Founded in 1992 by U.S. citizen Philip Brenan, Novosoft Inc. was incorporated in Austin, Texas. Brenan's Russian partner since 1992 was Vladimir Vashchenko, who established the Novosibirsk branch of Novosoft Inc. -- a software development center with a staff of more than 350 experienced programmers in Akademgorodok. Formally, Vashchenko was the founder of another company -- OOO (limited liability company) Novosoft, registered in Russia.
According to Vashchenko, disagreements between him and Brenan started when the world IT crisis began. Though Novosoft's business instantly fell off, the company was still obligated to support a vast array of social programs and partnerships with the Siberian Branch of the Russian Academy of Sciences and Novosibirsk State University. Though there are no publicly available records of Novosoft profits, "Vedomosti" reported on 16 July that the company's 2002 revenues were 11.8 million rubles ($390,000). According to the company's former managers, Novosoft Group's 2002 revenues represented a 30 percent year-on-year drop. The company's anticrisis measures required additional spending as well. These included reorientation toward the Russian market and the development of proprietary software. Even so, says Vashchenko, Brenan considered Novosoft's efforts futile and inadequate.
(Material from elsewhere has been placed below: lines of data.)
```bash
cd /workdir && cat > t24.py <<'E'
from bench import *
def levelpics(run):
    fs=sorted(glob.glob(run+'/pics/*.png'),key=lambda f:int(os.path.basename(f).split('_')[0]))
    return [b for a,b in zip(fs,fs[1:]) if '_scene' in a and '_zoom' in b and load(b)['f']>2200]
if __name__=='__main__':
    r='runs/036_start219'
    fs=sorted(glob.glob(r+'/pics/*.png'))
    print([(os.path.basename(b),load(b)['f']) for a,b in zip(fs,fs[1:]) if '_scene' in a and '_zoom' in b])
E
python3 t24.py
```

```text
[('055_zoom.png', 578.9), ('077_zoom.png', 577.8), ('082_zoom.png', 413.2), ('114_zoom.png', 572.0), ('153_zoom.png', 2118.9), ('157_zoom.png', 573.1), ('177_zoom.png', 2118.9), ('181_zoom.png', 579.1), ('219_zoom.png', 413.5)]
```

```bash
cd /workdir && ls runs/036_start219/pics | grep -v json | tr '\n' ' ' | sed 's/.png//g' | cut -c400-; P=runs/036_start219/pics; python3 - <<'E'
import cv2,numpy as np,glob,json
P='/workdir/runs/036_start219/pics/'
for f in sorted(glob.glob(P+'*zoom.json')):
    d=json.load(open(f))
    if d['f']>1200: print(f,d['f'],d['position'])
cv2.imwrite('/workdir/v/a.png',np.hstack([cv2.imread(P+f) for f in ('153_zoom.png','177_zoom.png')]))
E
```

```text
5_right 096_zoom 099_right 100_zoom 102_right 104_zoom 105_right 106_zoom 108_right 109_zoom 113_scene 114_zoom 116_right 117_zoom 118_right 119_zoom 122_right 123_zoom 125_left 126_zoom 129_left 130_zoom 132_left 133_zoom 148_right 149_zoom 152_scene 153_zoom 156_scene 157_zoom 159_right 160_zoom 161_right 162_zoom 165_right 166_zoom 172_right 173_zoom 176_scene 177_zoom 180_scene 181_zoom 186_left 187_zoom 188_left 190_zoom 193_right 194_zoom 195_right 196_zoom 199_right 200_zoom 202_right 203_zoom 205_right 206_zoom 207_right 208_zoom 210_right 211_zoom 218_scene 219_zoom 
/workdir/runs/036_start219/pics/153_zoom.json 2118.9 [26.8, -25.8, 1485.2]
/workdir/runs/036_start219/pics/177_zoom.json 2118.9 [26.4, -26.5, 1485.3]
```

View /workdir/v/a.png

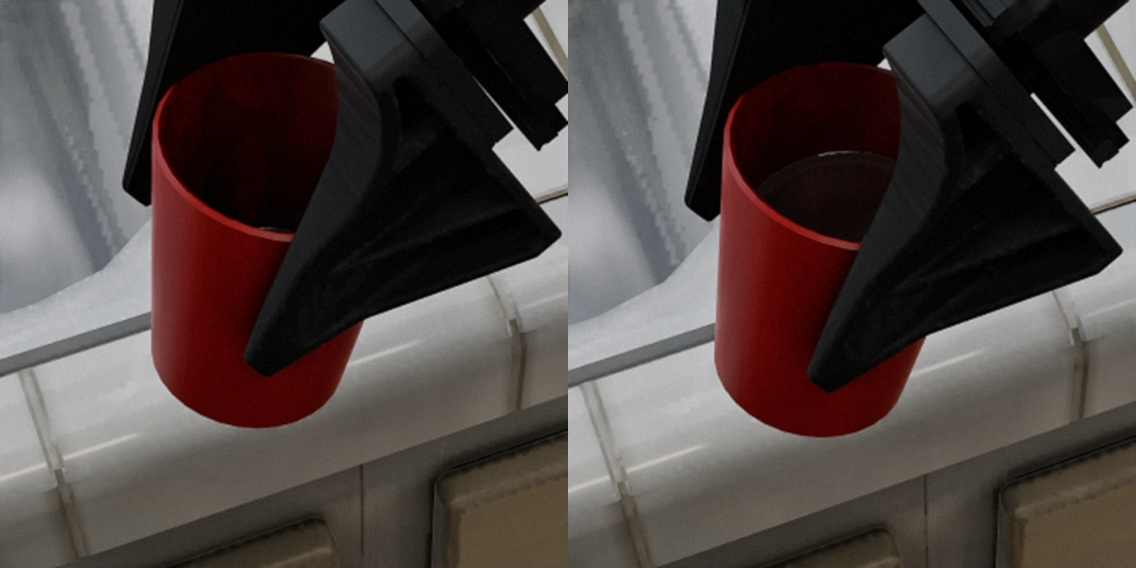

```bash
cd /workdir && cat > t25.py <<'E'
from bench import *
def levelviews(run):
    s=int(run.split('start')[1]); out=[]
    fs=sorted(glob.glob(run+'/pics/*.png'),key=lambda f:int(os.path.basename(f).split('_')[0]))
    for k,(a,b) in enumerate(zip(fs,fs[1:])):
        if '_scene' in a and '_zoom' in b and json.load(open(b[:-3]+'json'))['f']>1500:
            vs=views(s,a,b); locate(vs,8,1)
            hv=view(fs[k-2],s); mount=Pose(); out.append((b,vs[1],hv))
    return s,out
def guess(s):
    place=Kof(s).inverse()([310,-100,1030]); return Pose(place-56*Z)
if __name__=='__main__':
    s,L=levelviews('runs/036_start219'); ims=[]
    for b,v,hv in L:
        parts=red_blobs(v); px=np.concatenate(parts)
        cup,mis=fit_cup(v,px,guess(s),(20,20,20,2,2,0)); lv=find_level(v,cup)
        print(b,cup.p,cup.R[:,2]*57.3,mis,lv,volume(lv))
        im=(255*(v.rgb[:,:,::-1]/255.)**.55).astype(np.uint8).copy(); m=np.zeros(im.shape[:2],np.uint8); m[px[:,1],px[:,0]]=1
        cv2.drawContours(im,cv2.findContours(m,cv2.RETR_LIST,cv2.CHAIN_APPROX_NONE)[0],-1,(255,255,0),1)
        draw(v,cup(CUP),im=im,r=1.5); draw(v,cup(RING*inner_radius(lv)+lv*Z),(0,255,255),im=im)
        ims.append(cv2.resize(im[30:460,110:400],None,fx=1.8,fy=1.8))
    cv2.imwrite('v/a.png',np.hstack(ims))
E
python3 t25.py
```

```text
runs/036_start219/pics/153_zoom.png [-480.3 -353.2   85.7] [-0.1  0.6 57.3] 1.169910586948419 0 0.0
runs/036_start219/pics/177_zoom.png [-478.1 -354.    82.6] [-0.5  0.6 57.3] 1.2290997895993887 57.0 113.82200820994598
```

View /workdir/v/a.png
In April he proposed to Novosoft managers in Novosibirsk that they leave the company and start working directly with him using the old offshore arrangements. Even worse, Vashchenko adds, he blocked the company's access to its U.S. bank accounts, which created financial difficulties for the company's Novosibirsk branch and started a chain reaction of management flight, sometimes together with entire project teams and their clients. Brenan did not respond to an e-mail inquiry asking him to contribute comments to this story.
The conflict escalated in June when Novosoft managers Anton Zaruyev and Ivan Ilnitskii accused Vashchenko of exceeding his authority and claimed their right to manage the company's Novosibirsk branch. Vashchenko comments that the former Novosoft employees, armed with a dubious power of attorney obtained from Brenan, tried to use their connections with Interior Ministry authorities to seize control of his business. He, in turn, alleges that other former employees are guilty of intellectual property theft and that some Interior Ministry officers close to Ilnitskii had been extorting money from Novosoft under the pretext of offering it their security services.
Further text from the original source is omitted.